The creation and life of a well can be divided up into five segments:
• Planning
• Drilling
• Completion
• Production
• Abandonment

Types of Wells

Oil wells come in many varieties. By produced fluid, there can be wells that produce oil, wells that produce oil and natural gas, or wells that only produce natural gas. Natural gas is almost always a byproduct of producing oil, since the small, light gas carbon chains come out of solution as it undergoes pressure reduction from the reservoir to the surface, similar to uncapping a bottle of soda pop where the carbon dioxide effervesces. Unwanted natural gas can be a disposal problem at the well site. If there is not a market for natural gas near the wellhead it is virtually valueless since it must be piped to the end user. Until recently, such unwanted gas was burned off at the wellsite, but due to environmental concerns this practice is becoming less common. Often, unwanted (or 'stranded' gas without a market) gas is pumped back into the reservoir with an 'injection' well for disposal or repressurizing the producing formation.

Another solution is to export the natural gas as a liquid. Gas-to-liquid, (GTL) is a developing technology that converts stranded natural gas into synthetic gasoline, diesel or jet fuel through the Fischer-Tropsch process developed in World War II Germany. Such fuels can be transported through conventional pipelines and tankers to users. Proponents claim GTL fuels burn cleaner than comparable petroleum fuels. Most major international oil companies are in advanced development stages of GTL production, with a world-scale (140,000 bbl/day) GTL plant in Qatar scheduled to come online before 2010. In locations such as the United States with a high natural gas demand, pipelines are constructed to take the gas from the wellsite to the end consumer.

Another obvious way to classify oil wells is by land or offshore wells. There is very little difference in the well itself. An offshore well targets a reservoir that happens to be underneath an ocean. Due to logistics, drilling an offshore well is far more costly than an onshore well. By far the most common type is the onshore well. These wells dot the Southern and Central Great Plains, Southwestern United States, and are the most common wells in the Middle East.
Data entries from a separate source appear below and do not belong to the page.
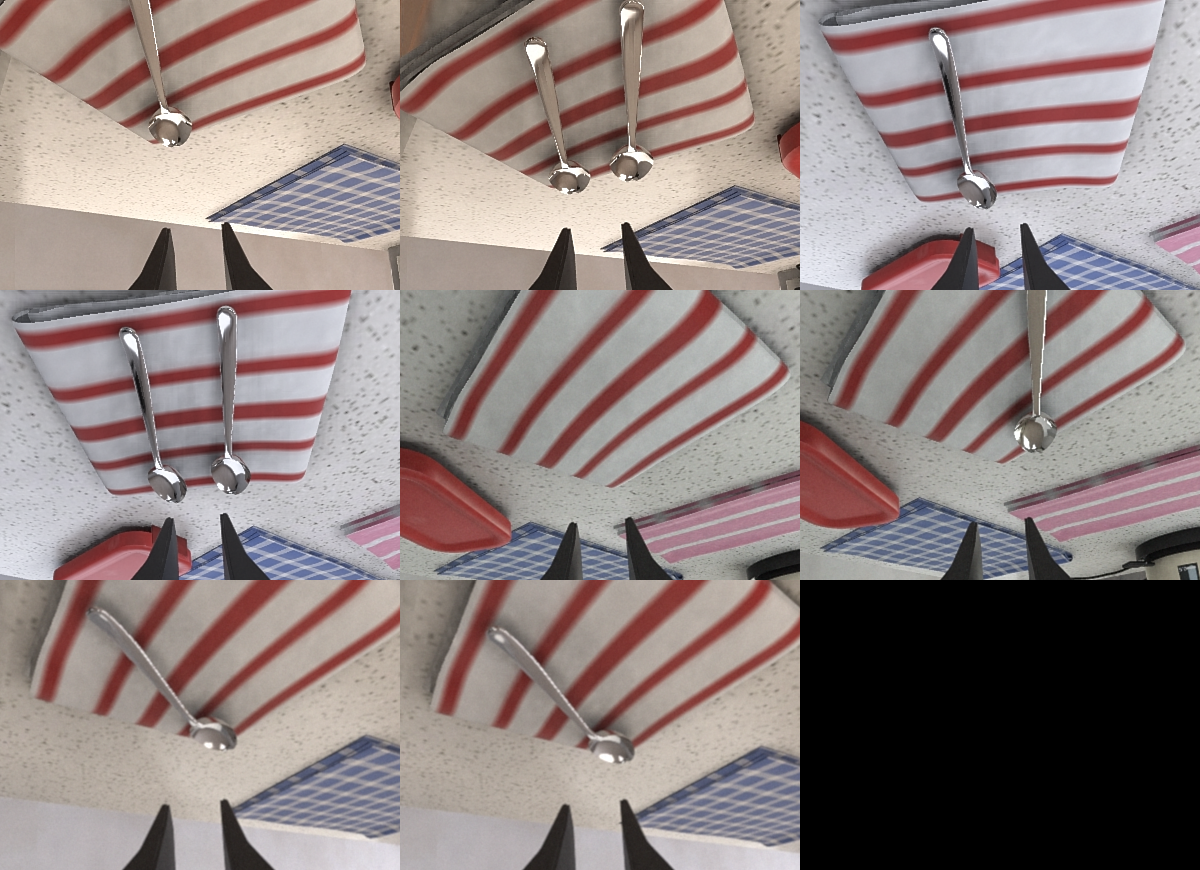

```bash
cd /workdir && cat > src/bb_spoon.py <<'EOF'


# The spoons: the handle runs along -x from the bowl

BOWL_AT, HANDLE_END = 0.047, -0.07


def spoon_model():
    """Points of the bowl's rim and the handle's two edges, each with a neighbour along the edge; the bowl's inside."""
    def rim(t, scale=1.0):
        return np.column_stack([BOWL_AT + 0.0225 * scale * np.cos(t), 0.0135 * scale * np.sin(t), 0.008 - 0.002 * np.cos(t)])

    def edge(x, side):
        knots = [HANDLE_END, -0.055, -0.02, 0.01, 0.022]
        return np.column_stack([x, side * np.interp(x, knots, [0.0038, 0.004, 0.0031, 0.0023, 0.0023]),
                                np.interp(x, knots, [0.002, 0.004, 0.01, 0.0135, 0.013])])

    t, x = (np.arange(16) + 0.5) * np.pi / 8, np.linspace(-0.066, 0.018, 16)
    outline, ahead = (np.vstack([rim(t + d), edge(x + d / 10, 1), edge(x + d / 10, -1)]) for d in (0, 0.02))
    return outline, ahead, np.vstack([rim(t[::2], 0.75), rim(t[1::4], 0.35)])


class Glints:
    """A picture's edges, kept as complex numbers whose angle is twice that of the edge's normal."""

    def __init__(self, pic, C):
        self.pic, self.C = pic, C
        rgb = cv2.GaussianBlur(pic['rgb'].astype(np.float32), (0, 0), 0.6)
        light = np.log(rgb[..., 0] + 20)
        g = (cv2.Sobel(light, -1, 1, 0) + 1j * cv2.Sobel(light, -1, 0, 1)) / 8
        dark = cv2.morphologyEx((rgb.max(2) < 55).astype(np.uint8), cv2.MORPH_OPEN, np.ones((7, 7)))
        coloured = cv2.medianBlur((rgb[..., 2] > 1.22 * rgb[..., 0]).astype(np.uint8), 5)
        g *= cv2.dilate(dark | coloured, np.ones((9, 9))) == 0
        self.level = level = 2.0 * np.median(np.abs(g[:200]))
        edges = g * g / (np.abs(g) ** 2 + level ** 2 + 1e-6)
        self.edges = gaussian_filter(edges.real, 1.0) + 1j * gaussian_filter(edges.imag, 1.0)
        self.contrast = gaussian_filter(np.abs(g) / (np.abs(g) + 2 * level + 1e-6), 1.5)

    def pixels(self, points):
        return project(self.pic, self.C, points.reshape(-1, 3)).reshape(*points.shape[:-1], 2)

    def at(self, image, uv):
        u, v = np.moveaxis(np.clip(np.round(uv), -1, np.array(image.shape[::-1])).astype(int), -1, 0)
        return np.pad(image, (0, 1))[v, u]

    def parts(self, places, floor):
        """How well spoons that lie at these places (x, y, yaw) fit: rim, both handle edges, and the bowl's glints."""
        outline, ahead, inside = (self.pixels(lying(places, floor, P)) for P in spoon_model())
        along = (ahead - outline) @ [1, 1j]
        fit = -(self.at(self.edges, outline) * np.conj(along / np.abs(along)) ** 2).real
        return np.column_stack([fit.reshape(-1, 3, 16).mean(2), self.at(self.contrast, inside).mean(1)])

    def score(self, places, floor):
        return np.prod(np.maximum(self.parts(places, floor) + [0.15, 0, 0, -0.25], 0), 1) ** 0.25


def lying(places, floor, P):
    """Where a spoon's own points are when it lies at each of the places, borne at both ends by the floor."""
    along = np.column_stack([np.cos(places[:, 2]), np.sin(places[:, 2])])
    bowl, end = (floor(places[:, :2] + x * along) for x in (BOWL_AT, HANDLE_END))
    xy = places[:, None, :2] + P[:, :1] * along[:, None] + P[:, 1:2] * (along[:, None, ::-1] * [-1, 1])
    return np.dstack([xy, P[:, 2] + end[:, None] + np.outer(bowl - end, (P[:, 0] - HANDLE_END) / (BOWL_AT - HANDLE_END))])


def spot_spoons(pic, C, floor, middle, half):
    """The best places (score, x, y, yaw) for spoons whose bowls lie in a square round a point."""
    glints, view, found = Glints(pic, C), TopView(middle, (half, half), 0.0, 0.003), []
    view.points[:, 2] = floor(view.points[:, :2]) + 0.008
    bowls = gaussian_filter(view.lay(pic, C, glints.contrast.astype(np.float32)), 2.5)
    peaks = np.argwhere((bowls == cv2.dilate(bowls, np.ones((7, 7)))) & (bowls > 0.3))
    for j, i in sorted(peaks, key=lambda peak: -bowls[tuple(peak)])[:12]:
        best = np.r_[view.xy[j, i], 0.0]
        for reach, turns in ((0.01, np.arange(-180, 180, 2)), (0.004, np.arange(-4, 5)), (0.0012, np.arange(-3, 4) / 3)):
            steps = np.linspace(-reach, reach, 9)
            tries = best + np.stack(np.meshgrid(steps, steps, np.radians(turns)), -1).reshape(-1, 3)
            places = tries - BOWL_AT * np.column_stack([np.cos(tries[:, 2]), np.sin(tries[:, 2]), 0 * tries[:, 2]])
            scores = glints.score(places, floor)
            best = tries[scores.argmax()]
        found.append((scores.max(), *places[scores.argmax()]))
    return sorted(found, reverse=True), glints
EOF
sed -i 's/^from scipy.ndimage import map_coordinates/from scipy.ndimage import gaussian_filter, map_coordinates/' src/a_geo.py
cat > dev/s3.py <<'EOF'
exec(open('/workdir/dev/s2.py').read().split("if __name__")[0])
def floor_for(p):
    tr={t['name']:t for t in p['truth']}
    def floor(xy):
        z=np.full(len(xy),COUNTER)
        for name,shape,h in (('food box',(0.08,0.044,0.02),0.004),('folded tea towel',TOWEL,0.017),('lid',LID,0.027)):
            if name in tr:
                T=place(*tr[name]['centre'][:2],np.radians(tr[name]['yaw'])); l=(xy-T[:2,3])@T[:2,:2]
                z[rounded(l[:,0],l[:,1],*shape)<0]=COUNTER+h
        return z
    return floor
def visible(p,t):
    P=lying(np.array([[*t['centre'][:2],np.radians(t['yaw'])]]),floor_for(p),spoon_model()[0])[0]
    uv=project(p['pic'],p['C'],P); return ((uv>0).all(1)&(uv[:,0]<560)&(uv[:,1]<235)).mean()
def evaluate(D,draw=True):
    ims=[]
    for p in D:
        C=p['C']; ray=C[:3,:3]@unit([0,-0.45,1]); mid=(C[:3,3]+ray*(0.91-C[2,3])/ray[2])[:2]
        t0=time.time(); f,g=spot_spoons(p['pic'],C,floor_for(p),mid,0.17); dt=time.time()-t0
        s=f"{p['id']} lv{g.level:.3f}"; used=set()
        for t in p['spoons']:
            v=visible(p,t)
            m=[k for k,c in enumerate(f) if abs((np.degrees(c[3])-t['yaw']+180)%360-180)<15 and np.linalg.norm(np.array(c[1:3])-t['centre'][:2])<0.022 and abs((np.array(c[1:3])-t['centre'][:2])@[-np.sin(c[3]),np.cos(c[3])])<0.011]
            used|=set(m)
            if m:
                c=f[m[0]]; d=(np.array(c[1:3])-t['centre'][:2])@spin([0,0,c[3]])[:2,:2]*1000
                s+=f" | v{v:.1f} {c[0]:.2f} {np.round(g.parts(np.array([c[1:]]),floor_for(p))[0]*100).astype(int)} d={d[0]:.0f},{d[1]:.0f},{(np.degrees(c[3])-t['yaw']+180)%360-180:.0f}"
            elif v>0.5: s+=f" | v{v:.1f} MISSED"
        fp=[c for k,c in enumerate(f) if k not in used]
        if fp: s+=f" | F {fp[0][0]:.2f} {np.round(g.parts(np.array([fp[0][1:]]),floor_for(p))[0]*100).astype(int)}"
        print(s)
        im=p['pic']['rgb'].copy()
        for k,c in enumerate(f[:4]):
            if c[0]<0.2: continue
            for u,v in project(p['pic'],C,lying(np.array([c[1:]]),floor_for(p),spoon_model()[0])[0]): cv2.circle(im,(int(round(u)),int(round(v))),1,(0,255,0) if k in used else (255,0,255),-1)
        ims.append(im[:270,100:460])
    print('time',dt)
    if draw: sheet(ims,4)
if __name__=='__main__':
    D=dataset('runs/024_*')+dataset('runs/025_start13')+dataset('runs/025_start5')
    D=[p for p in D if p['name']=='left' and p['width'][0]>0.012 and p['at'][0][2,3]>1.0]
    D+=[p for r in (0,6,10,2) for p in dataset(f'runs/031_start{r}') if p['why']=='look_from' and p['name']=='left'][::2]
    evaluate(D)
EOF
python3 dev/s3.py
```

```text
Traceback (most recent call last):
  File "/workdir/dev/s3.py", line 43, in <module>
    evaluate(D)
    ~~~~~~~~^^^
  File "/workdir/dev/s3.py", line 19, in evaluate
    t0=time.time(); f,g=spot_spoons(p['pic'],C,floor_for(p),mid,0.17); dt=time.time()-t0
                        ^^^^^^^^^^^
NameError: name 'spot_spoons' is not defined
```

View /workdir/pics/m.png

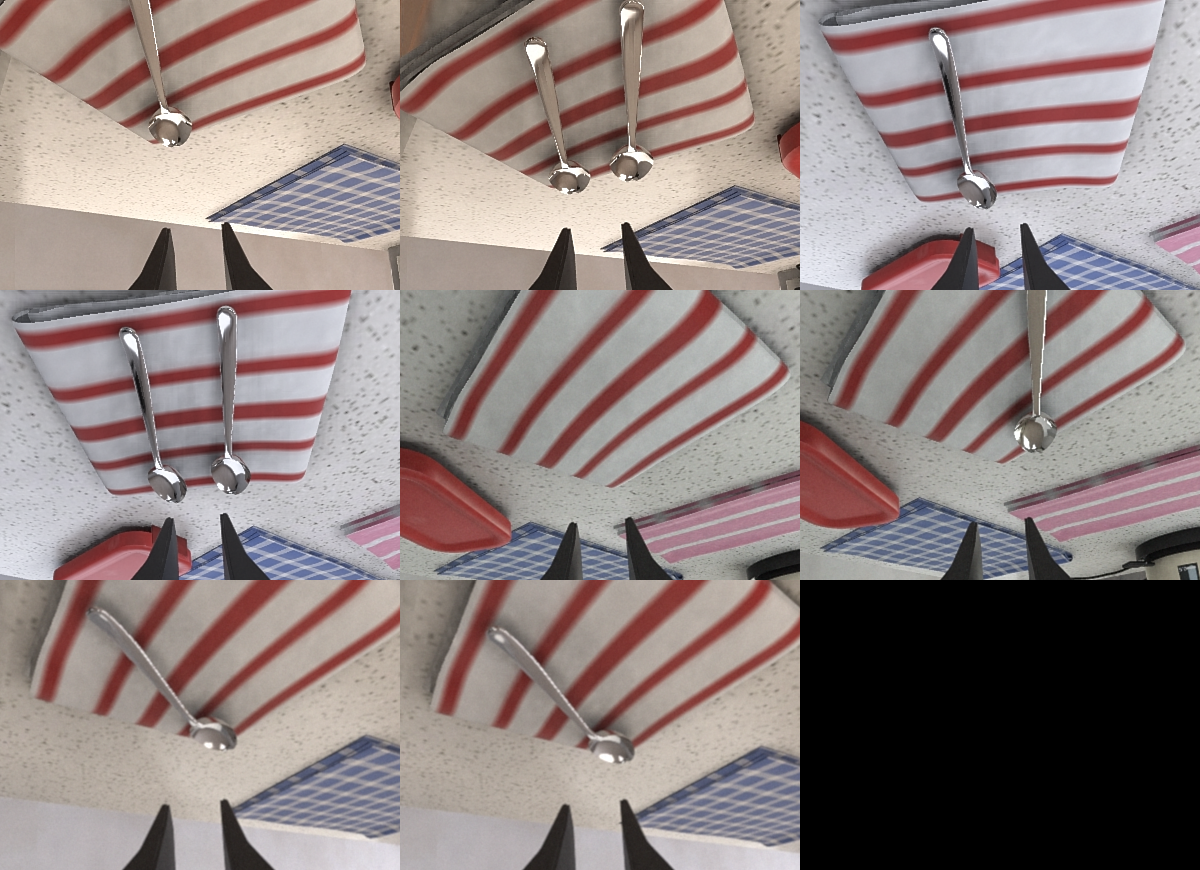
Another way to classify oil wells is by their purpose in contributing to the development of a resource. They can be characterized as:

• production wells are drilled primarily for producing oil or gas, once the producing structure and characteristics are determined
• appraisal wells are used to assess characteristics (such as flow rate) of a proven hydrocarbon accumulation
• exploration wells are drilled purely for exploratory (information gathering) purposes in a new area
• wildcat wells are those drilled outside of and not in the vicinity of known oil or gas fields.
At a producing well site, active wells may be further categorised as:
• oil producers producing predominantly liquid hydrocarbons, but mostly with some associated gas.
• gas producers producing almost entirely gaseous hydrocarbons.
• water injectors injecting water into the formation to maintain reservoir pressure or simply to dispose of water produced with the hydrocarbons because even after treatment, it would be too oily and too saline to be considered clean for dumping overboard, let alone into a fresh water source, in the case of onshore wells. Frequently water injection has an element of reservoir management and produced water disposal.
• aquifer producers intentionally producing reservoir water for re-injection to manage pressure. This is in effect moving reservoir water from where it is not as useful to where it is more useful. These wells will generally only be used if produced water from the oil or gas producers is insufficient for reservoir management purposes. Using aquifer produced water rather than sea water is due to the chemistry.
• gas injectors injecting gas into the reservoir often as a means of disposal or sequestering for later production, but also to maintain reservoir pressure.